The available safety profiles of RBV are based primarily on the co-administration of RBV with IFN in the treatment of HCV infection and previous RBV monotherapy [36, 37]. The current meta-analysis demonstrated that there was a much higher risk of AEs (anemia, fatigue, headache, and nausea) with the SLR regimen compared with the SL regimen. Therefore, the 12-week or 24-week SL regimen with a lower risk of AEs and similar SVR12 rate compared to SLR regimen seemed to be a suitable therapy. Furthermore, this provides a unique opportunity to compare the safety of an RBV-containing and an RBV-sparing regimen in the absence of IFN. Interestingly, there was no difference in the incidence of discontinuation due to AEs between treatment regimens. We speculate that although the addition of RBV to the SL regimen increases the incidence of AEs, these tolerable side effects did not result in a higher rate of discontinuation.

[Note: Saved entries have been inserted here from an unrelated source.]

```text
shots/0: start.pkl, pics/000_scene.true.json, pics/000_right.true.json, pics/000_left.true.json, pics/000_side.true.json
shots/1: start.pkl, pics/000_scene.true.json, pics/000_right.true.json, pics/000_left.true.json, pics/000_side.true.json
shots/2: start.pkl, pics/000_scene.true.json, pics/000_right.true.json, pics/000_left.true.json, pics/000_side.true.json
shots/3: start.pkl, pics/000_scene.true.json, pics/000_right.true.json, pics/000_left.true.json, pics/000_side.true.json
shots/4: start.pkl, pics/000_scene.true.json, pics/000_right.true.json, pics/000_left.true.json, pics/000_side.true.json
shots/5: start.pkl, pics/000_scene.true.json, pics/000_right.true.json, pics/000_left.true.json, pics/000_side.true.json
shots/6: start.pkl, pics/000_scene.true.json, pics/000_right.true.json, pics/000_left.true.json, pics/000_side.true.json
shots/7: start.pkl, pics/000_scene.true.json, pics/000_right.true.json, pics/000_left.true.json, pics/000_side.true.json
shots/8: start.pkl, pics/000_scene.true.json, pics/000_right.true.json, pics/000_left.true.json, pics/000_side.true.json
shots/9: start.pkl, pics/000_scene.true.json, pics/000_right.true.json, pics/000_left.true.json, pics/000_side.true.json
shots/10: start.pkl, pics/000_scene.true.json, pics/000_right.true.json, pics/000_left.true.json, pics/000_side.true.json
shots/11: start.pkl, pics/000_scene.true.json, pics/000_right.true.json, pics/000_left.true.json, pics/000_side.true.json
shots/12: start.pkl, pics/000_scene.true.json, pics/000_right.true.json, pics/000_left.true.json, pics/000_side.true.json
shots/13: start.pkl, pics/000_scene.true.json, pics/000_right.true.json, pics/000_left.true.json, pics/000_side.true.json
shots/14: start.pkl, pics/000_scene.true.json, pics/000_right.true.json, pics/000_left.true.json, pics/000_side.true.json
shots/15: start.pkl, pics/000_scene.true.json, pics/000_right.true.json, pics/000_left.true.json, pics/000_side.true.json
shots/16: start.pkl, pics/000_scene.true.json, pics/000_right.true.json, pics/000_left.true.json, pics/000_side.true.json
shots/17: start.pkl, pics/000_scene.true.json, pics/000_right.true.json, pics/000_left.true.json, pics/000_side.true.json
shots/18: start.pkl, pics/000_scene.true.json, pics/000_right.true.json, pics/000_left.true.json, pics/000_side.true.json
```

The introduction DAAs, including the SL regimen, was an extraordinary development in the treatment of patients with HCV. However, the very high cost of DAAs (cost per course: SOF, $84,000; SOF plus LDV, $94,500) is always challenging. Therefore, IFN-based therapies remain the preferred standard treatment option for HCV-infected patients, particularly those living in low- and middle-income countries or those paying for treatment out-of-pocket [38]. The addition of RBV to the SL regimen will further increase the financial burden and potential AEs. Thus, the SL regimen is more reasonable for the treatment of patients with HCV. The current preferred IFN-based therapy remains a suitable treatment option for HCV-infected patients and particularly for those with favorable IFN-response characteristics such as the IL28B genotype [39].

The current study has some limitations that must be acknowledged. First, most of the studies included in the analysis enrolled only non-cirrhotic patients. Thus, the results of our analysis may not be applicable to all patients with HCV genotype 1, particularly those with HCV-related cirrhosis. Second, some studies included interventions with a range of treatment doses. Unfortunately, we were unable to perform subgroup analyses according to the drug doses because of the small number of relevant studies identified. Furthermore, we could not accurately evaluate treatment efficacy, especially safety, of each regimen due to the lack of placebo controls.

In conclusion, the SLR regimen for 12 or 24 weeks had a similar efficacy as the SL regimen for the treatment of patients with HCV genotype 1. Although the 8-week SLR regimen showed superior SVR12 to the 8-week SL regimen, the addition of RBV to the SL regimen increased the risk of AEs, as well as the economic burden. Therefore, the 12-week or 24-week SL regimen should be recommended as the first-line treatment for patients with HCV genotype 1 infection, regardless of their prior treatment history and the presence or absence of cirrhosis.